Le but de la loi est double : faire face au terrorisme en accroissant les performances du renseignement, la détection des personnes et la prévention des actes, mais aussi légaliser les moyens existants qui doivent sans cesse s’adapter aux évolutions des technologies et des pratiques qu’elles entraînent. Repérer en amont un djihadiste par ses appels téléphoniques ou ses connexions sur la toile paraît logique et légitime. 63% des Français seraient favorables à une limitation de leurs libertés pour lutter contre le terrorisme. Mais, comme toujours, le diable se niche dans les détails,  a priori dans les modalités plus que dans les objectifs. Toutefois, il y pointe déjà le bout de sa corne. Le terrorisme n’est que l’un des sept buts énumérés. Les autres ouvrent très largement l’éventail : de l’indépendance nationale à la délinquance organisée en passant par les intérêts « majeurs » du pays en politique étrangère ou économique. Sans insister sur l’interprétation du qualificatif « majeur », on soulignera également l’intérêt porté aux atteintes à la forme républicaine des institutions et à la reconstitution des groupements dissous. Il y a là clairement la possibilité d’une surveillance politique d’autant plus à craindre de la part d’un gouvernement qui ne cesse de contester l’appartenance à la République de certains de ses opposants.
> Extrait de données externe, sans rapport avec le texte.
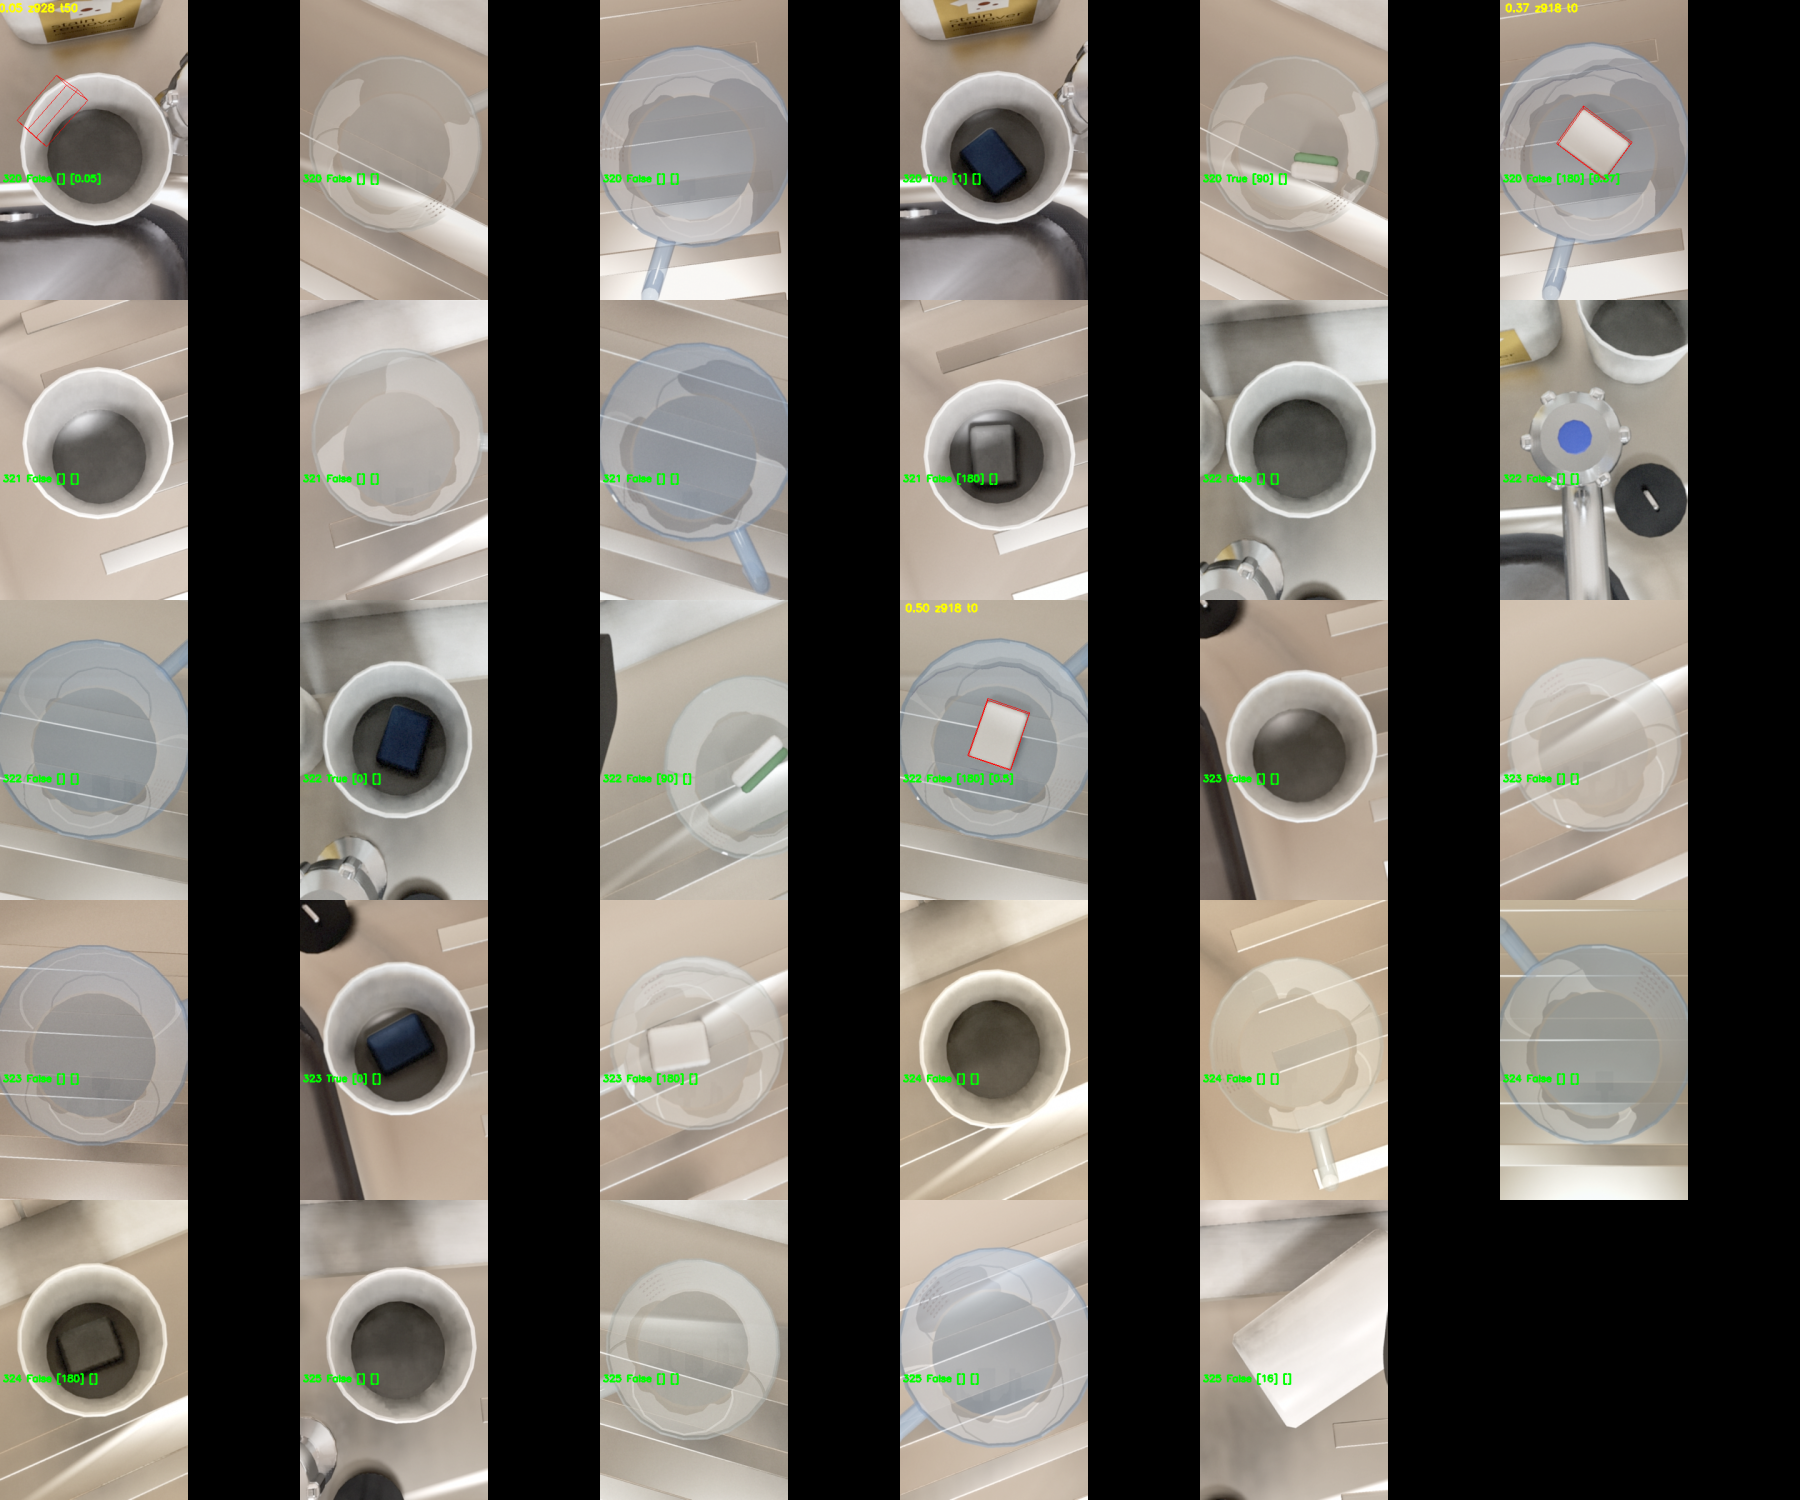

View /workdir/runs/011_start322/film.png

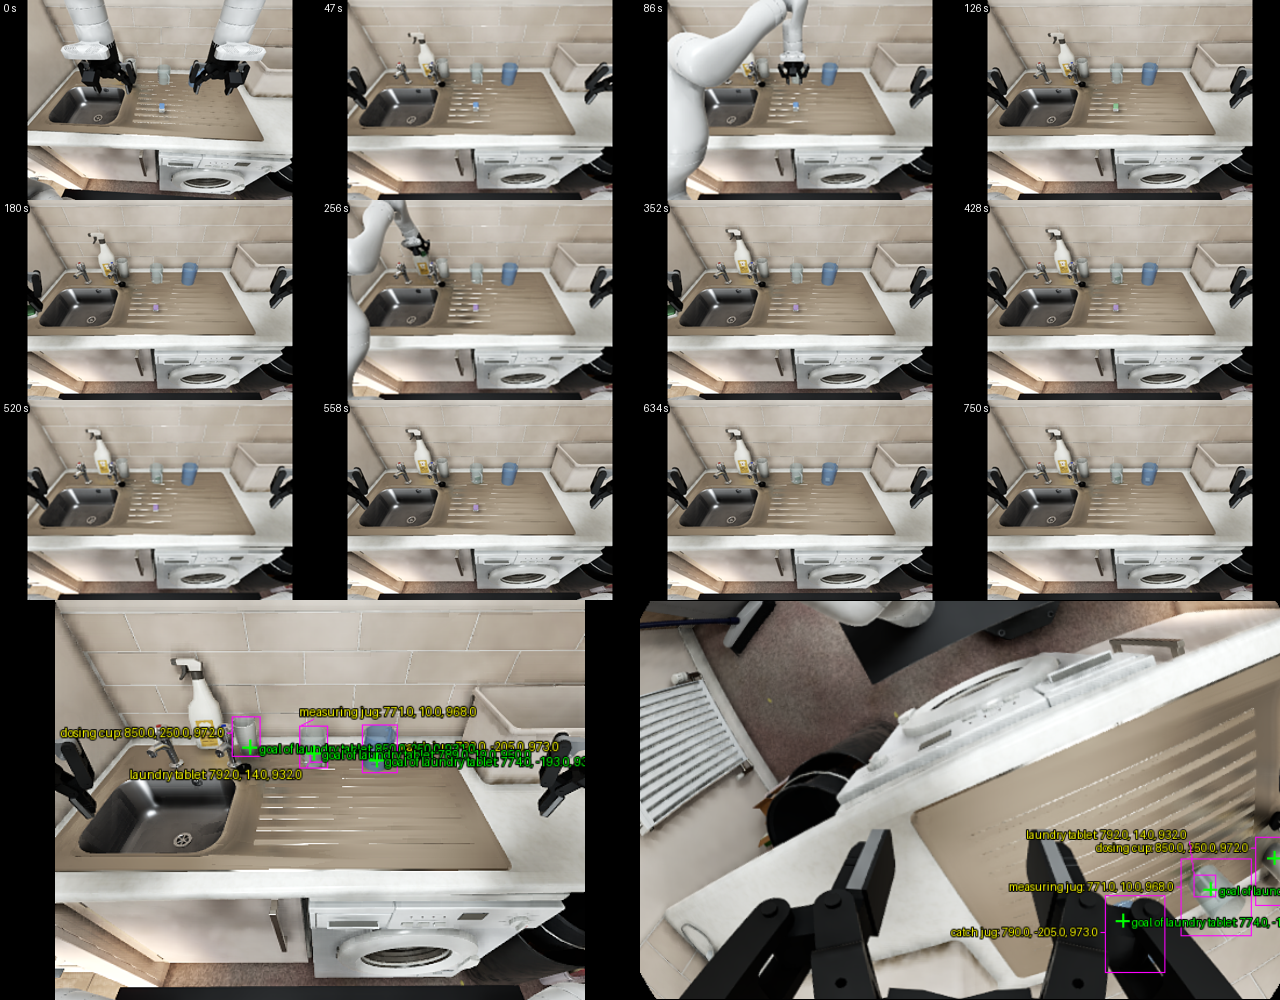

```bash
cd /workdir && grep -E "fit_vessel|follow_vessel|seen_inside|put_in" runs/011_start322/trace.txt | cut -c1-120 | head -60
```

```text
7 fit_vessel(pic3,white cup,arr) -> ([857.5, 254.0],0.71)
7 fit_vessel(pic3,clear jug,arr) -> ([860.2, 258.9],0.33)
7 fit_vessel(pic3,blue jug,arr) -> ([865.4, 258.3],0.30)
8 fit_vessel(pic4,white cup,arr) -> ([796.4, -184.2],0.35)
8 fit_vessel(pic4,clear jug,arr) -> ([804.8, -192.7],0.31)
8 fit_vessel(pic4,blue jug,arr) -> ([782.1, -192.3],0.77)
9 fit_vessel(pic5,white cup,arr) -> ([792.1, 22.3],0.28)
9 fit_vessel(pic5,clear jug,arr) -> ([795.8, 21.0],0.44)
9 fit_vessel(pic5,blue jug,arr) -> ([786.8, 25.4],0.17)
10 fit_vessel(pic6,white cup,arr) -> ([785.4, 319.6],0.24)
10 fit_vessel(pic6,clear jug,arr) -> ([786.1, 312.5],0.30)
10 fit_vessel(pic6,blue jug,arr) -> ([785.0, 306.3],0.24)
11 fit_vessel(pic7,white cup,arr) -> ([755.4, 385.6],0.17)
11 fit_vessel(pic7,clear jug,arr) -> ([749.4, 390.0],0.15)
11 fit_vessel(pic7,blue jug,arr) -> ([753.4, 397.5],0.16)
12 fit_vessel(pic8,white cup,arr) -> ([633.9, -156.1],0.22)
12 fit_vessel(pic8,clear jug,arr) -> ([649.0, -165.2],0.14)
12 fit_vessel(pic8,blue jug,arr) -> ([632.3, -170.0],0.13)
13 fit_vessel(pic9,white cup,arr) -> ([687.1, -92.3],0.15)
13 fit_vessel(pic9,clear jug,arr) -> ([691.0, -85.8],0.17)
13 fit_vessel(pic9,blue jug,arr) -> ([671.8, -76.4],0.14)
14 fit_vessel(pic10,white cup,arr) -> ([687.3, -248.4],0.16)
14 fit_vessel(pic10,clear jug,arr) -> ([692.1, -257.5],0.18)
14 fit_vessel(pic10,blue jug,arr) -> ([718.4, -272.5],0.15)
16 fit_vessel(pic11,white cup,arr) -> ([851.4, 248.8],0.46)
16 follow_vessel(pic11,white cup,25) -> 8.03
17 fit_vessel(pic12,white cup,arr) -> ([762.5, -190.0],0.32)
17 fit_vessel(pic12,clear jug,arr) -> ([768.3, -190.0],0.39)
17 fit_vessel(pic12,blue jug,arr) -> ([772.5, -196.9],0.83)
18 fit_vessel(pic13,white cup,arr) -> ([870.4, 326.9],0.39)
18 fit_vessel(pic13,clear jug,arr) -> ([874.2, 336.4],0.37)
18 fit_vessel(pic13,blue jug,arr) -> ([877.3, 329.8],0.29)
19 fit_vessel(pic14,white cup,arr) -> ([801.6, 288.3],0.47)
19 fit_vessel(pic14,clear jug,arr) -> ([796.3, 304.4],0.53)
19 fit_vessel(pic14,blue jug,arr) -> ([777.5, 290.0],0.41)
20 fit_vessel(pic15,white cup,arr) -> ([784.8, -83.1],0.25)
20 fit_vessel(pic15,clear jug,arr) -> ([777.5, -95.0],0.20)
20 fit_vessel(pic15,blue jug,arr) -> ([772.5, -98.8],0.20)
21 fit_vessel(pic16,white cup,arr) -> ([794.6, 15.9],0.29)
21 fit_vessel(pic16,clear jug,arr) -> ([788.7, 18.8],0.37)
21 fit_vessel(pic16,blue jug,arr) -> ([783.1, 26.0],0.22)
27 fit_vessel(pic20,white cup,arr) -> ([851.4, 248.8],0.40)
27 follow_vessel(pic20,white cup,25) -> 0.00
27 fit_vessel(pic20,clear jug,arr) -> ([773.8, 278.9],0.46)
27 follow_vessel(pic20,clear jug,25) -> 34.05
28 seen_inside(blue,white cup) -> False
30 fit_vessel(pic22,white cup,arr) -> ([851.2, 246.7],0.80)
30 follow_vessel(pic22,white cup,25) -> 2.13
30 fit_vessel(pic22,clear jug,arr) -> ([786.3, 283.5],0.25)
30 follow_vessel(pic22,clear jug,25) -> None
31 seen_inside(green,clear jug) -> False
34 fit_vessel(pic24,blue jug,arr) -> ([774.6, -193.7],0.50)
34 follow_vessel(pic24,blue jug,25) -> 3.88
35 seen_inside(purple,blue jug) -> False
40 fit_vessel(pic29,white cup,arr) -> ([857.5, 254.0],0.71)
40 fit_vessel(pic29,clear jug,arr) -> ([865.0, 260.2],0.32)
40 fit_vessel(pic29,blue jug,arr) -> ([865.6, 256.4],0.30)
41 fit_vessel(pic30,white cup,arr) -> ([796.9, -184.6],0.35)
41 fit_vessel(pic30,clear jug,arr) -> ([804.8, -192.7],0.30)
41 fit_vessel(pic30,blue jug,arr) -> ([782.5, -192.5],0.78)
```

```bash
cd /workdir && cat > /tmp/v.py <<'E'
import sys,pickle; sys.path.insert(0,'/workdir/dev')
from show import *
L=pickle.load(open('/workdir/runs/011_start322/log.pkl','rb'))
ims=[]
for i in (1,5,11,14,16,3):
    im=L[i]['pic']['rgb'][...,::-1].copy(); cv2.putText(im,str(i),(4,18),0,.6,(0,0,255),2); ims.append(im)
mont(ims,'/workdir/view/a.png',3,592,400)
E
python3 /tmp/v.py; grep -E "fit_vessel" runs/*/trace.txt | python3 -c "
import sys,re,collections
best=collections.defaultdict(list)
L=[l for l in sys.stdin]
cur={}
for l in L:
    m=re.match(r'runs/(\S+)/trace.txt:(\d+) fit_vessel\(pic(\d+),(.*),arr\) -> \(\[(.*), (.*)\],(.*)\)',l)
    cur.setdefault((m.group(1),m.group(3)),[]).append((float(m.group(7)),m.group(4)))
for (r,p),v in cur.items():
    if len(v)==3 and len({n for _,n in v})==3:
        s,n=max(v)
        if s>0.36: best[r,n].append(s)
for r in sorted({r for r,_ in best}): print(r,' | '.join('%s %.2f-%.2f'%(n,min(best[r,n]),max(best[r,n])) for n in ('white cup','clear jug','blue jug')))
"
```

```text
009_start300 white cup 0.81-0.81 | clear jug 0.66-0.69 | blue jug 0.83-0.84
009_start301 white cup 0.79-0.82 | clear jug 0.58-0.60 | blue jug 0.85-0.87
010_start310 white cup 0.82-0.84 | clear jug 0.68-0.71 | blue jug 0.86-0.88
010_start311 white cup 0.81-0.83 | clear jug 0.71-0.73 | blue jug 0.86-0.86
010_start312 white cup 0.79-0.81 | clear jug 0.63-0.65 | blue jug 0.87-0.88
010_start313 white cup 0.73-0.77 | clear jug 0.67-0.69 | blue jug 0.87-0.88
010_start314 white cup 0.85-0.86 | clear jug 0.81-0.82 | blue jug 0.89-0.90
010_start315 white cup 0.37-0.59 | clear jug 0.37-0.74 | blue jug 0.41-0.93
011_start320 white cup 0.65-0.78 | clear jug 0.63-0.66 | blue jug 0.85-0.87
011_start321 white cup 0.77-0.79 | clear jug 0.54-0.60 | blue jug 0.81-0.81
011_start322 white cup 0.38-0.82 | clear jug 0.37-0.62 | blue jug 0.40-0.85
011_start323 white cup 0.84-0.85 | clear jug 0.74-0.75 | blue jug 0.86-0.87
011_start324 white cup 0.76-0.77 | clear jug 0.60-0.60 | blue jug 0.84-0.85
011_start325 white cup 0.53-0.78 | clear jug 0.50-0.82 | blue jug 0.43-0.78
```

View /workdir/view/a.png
Or, l’urgence, la nécessité d’apporter des réponses rapides justifient le recours à la procédure administrative en contournant la décision judiciaire. Les décisions de mise sur écoute seront prises par le Premier Ministre, avec ou sans avis consultatif, selon l’urgence, d’une nouvelle « Autorité  Administrative Indépendante », la Commission Nationale de Contrôle Technique du Renseignement. Autrement dit, l’exécutif est le seul maître. Les recours seront possibles auprès de la Commission puis du Conseil d’Etat, une fois bien sûr qu’il sera trop tard pour échapper à une intrusion dans sa vie privée. De plus, cette observation rapprochée se fera à partir d’une surveillance massive de tous les Français. Certes, celle-ci sera automatiquement effectuée par des machines qui repéreront au moyen de logarithmes et de schémas les échanges et les individus potentiellement dangereux, mais l’utilisation d’ IMSI-catchers, fausses antennes-relais saisissant toutes les données téléphoniques dans un rayon de 500 mètres ou de « boîtes noires » chez les opérateurs ou les hébergeurs enregistrant les métadonnées des internautes, est à l’évidence une menace pour les libertés individuelles. Localiser un individu, connaître ses contacts, ses centres d’intérêt est parfois plus instructif que d’écouter une conversation. A ce stade, l’anonymat est préservé, mais dans un processus qui permet justement à terme d’identifier les individus… On comprend donc que de la CNIL à Reporter sans Frontières, en passant par le juge Trévidic et par la Quadrature du Net, ce projet soulève de nombreuses objections.

Eradiquer le terrorisme et le djihadisme est un impératif. Il s’agit là de guerre plus que de police. C’est la raison pour laquelle il aurait été plus légitime au gouvernement de mieux cibler son action, et de réserver les décisions à des commissions permanentes, capable d’agir vite, en se relayant, comprenant un représentant de l’exécutif, un magistrat et un parlementaire, afin d’être à l’abri du risque de l’arbitraire. Ce débat aura, au moins, permis de distinguer ceux qui voulant défendre la sécurité égratignent la liberté, le Premier Ministre, par exemple, et ceux qui sont farouchement opposés à la sécurité et donc à la liberté, qui dans le fond sont des ennemis du Bien Commun. La Ministre de la Justice, soutenue par Mme Duflot ou M. Mamère, avait déposé un amendement excluant le renseignement pénitentiaire de la communauté du renseignement, c’est-à-dire des acteurs de la loi. Mettre les détenus à l’abri de la surveillance que subiront tous les Français : quel aveu ! Sur cette question, un vrai démocrate libéral, un patriote attaché au Bien Commun doit rechercher l’équilibre.